Counterfeit supplements taken by almost 40% of Hungary's 18-22 group

By Will Chu

- Last updated on GMT

©iStock
©iStock

Related tags: Hungary, Sibutramine, Counterfeit

Nearly 40% of young people have already encountered a counterfeit dietary supplement, according to Hungary’s National Anti-Counterfeiting Board (HENT).

The Board’s latest survey reveals a growing demand for food supplements amongst the 18 - 22 age group in which 46.7% admit to taking such preparations in 2019 compared to 31% in 2018.  

Further findings from last year point to 67% of young adults, who consider the Internet to be the most popular channel for distributing counterfeit products.

“Certain weight loss products, combined with proper diet and exercise, can indeed be a solution for those struggling with weight problems, but we must confront suspicious an online ads offering consumers an unknown ‘miracle pill,’ ​says Gyula Pomázi, president of the National Office of Intellectual Property and deputy president of HENT.

“The legal requirements are clear: the use of claims which refer to the rate or extent of weight loss is prohibited.”

According to HENT, the results suggest more counterfeiters are taking advantage of the growing demand for various slimming drugs in late spring, early summer, promising products to consumers that can help quickly achieve the perfect body shape.

Indeed, further findings from the survey reveals over three-quarters (76.5%) of respondents in 2019 are aware that dietary supplements enhance traditional diets - an increase of nearly ten percentage points from the 2018 result.

Sibutramine still an issue

HENT says that diet pills from counterfeit or uncontrolled sources can be particularly dangerous to health, as reliable information on their actual composition cannot obtained without proper quality control.

An illegal product may contain active ingredients that are not listed on its label and may even lead to side effects that pose a serious health risk.

The organisation added that ingredients not listed, can cause severe allergic reactions in sensitive individuals that could lead to a fatal outcome.

“Active ingredients such as sibutramine have been withdrawn from the market due to serious, evenly fatal side effects,”​ says István Bérci, president of the Hungarian Association of Food Supplement Manufacturers and Distributors (MÉKISZ).

“However, the ingredient can still be found in products illegally distributed online, which poses a serious threat to the health and lives of those who want to lose weight.”

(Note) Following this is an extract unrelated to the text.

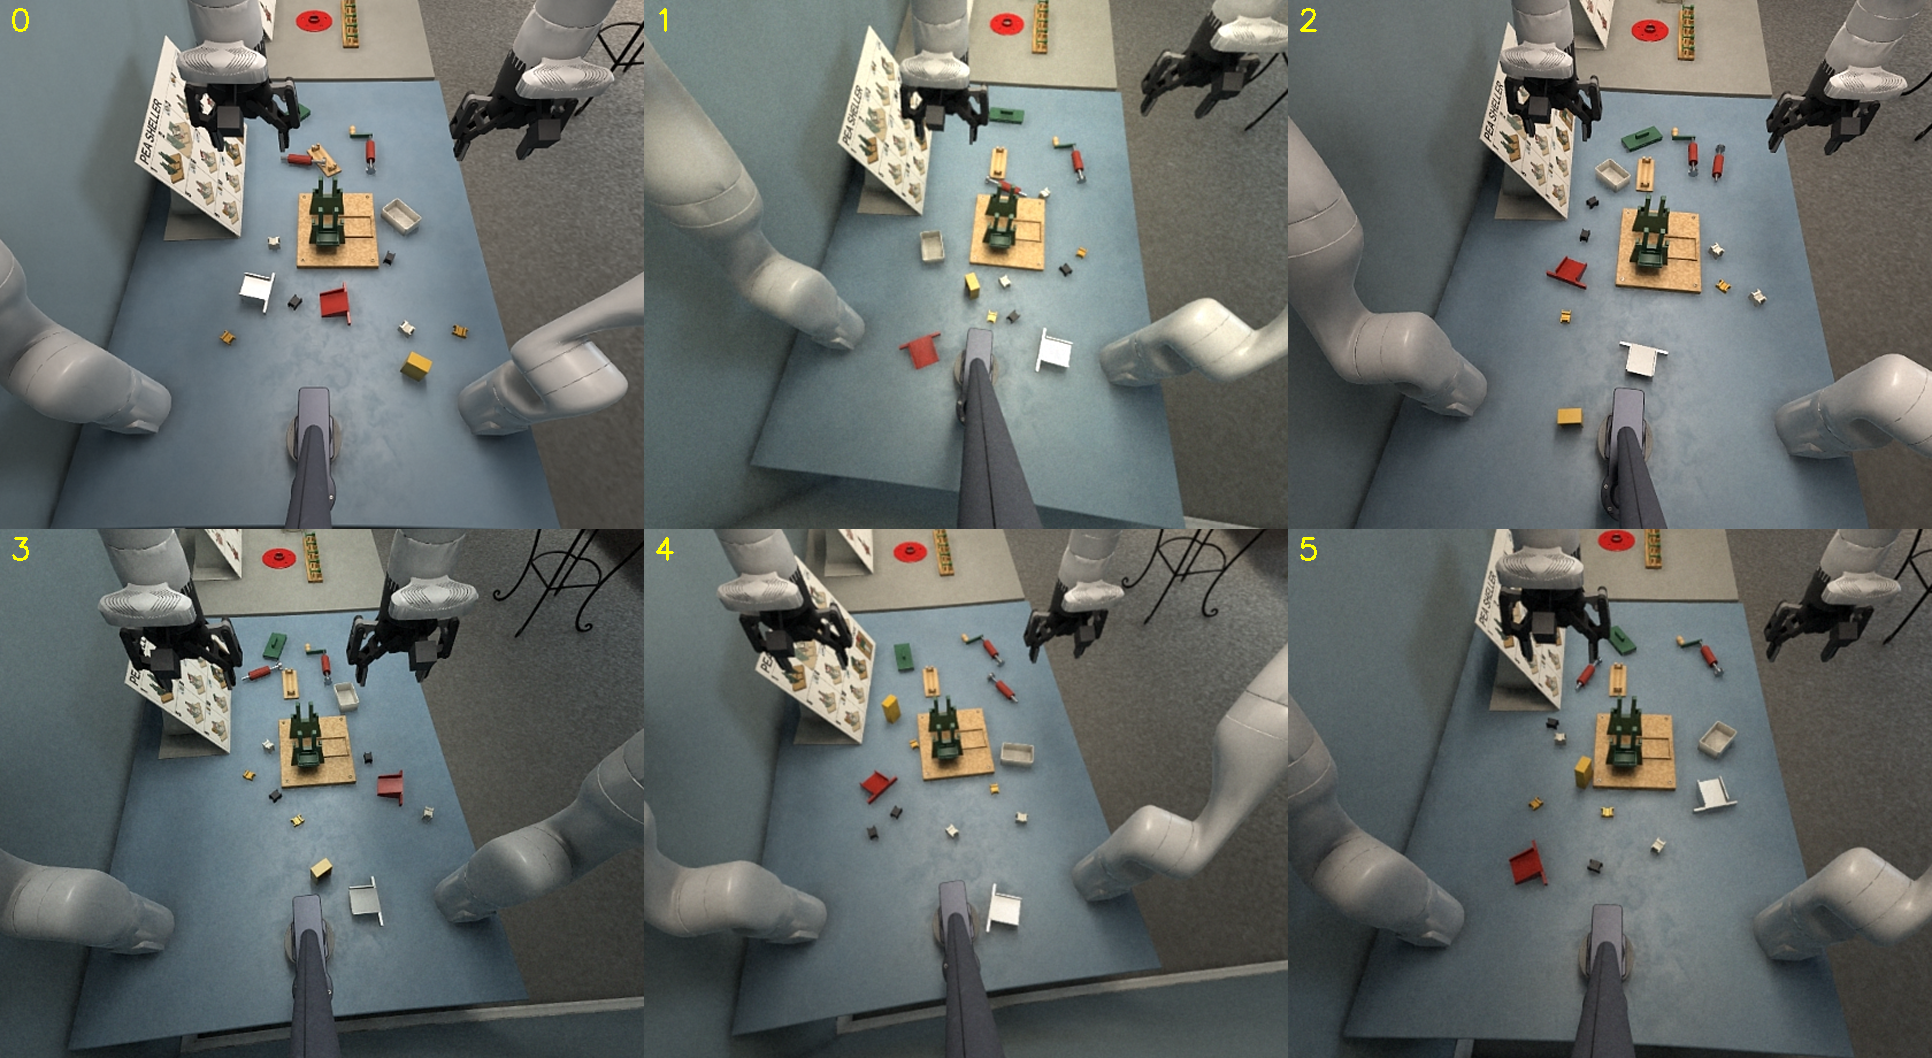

Current legislation governing supplement quality and safety in Hungary does not fall under the same regulation as Over the Counter (OTC) products or prescription medicines,

Manufacturers or distributors of dietary supplements need only participate in a notification process, which is the submission of the product label and data sheet to Hungary’s National Institute of Pharmacy and Nutrition (OGYÉI) on the day the product is placed on the market at the latest.

The list of announced products is published on the OGYÉI website​, along with other documents that list withdrawn products that are no longer distributed. 

In speaking about the country’s approach to supplement regulation, Pomázi adds the distinction between reliable diet products is made more difficult as most of these products currently on the market are considered food supplements.

In accordance with current EU practice, he points out that food supplements do not go through a pre-market testing process.

Safe Dietary Supplement Program

However, one initiative now underway is HENT’s Safe Dietary Supplement Program, an initiative that draws upon the cooperation of 1,600 of the country’s pharmacies to ensure only controlled and high-quality products reach consumers.

The initiative draws upon assistance from the Hungarian Chamber of Pharmacists, the National Association of Hungarian Pharmaceutical Manufacturers, the Association of Pharmaceutical Wholesalers and the Hungarian Association of Food Supplement Manufacturers and Distributors.

Other Eastern European countries have adopted a similar scheme. In February, Poland’s Chief Sanitary Inspectorate launched a notification system to ‘improve supervision’ of businesses to meet notification requirements of dietary supplements and infant formulas.

The system looks to aid in fulfilling the obligations of companies that require owners to fill out the necessary notification forms whilst eliminating common mistakes.